Grade: 'low risk': a truly random process (e.g. random computer number generator, coin tossing, throwing dice); 'high risk': any non‐random process (e.g. date of birth, date of admission by hospital or clinic record number or by availability of the intervention) or 'unclear risk': insufficient information.
2. Allocation concealment
Allocation method prevented investigators or participants from foreseeing assignment.
Grade: 'low risk': central allocation or sealed opaque envelopes; 'high risk': use of open allocation schedule or other unconcealed procedure or 'unclear risk': insufficient information.
3. Blinding
Assessment of appropriate blinding of the team of investigators and participants: person responsible for participant care, participants and outcome assessors.

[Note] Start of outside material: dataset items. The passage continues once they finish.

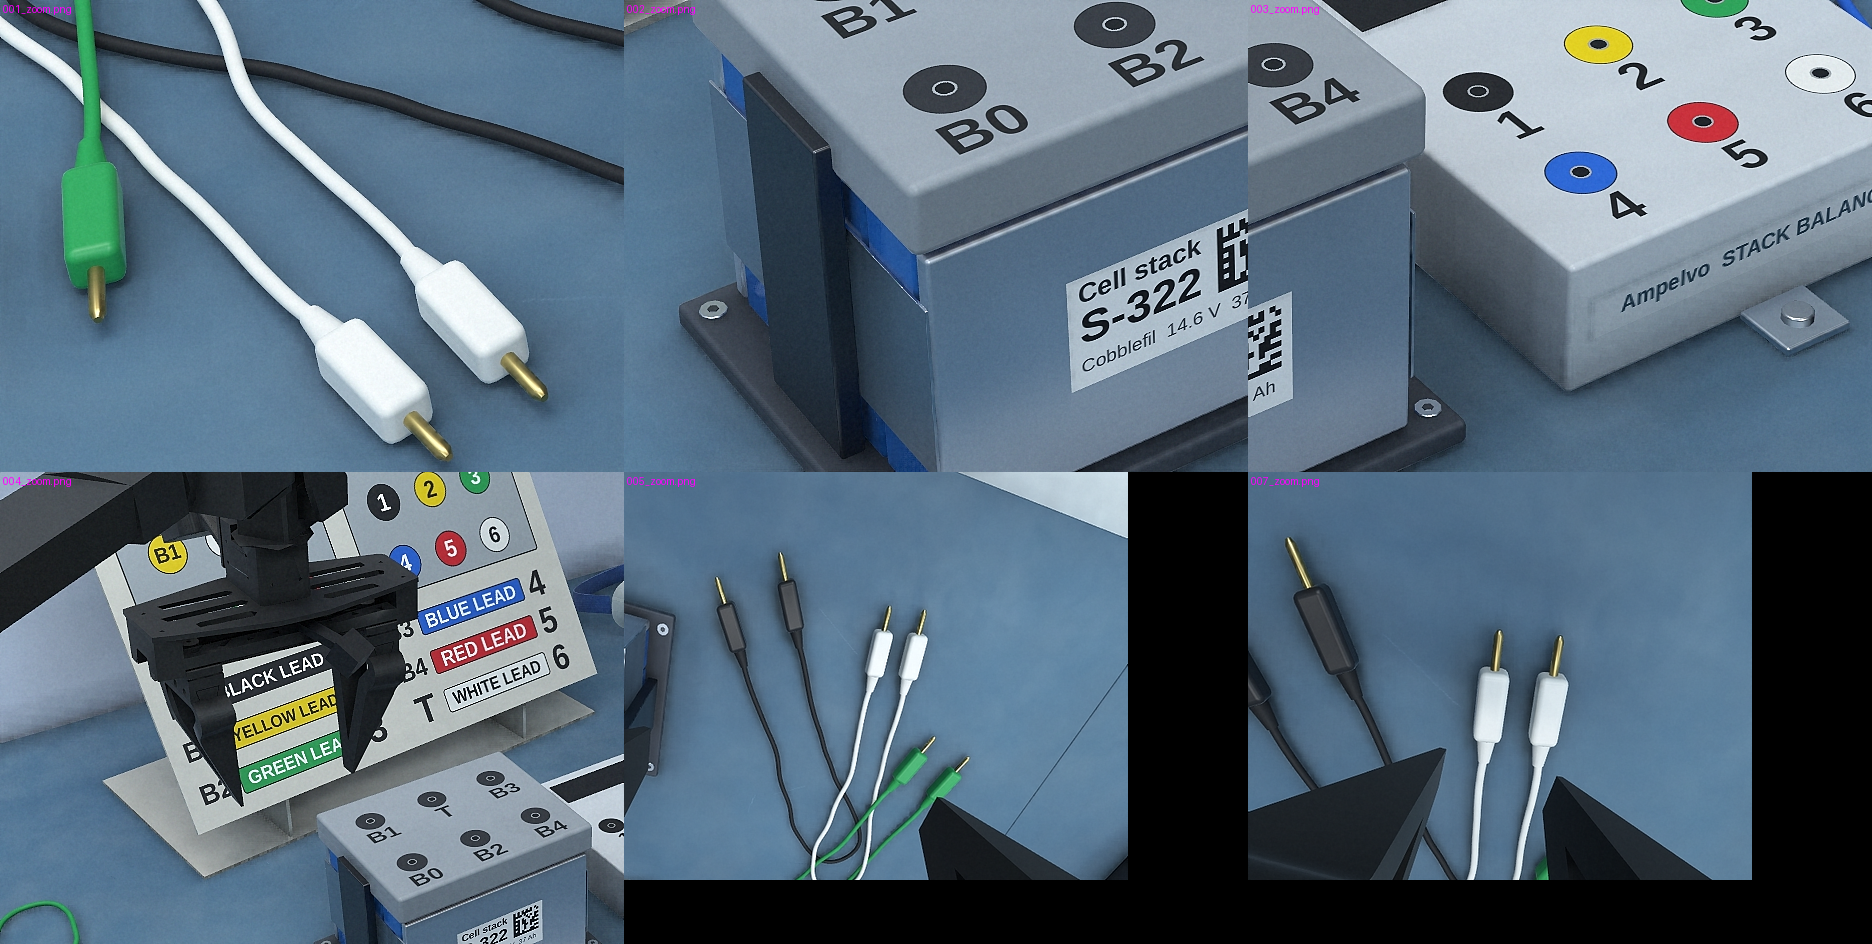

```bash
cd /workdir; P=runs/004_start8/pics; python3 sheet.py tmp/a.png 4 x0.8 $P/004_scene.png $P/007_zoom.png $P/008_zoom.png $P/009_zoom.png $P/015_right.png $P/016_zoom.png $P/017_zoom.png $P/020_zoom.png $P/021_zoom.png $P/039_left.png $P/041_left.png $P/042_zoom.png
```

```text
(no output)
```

Grade: 'low risk': blinding considered adequate if participants and personnel were kept unaware of intervention allocations after inclusion of participants into the study, and if the method of blinding involved a placebo indistinguishable from the intervention, as mortality is an objective outcome; 'high risk': not double‐blind, categorized as an open‐label study or without use of a placebo indistinguishable from the intervention or 'unclear risk': blinding not described.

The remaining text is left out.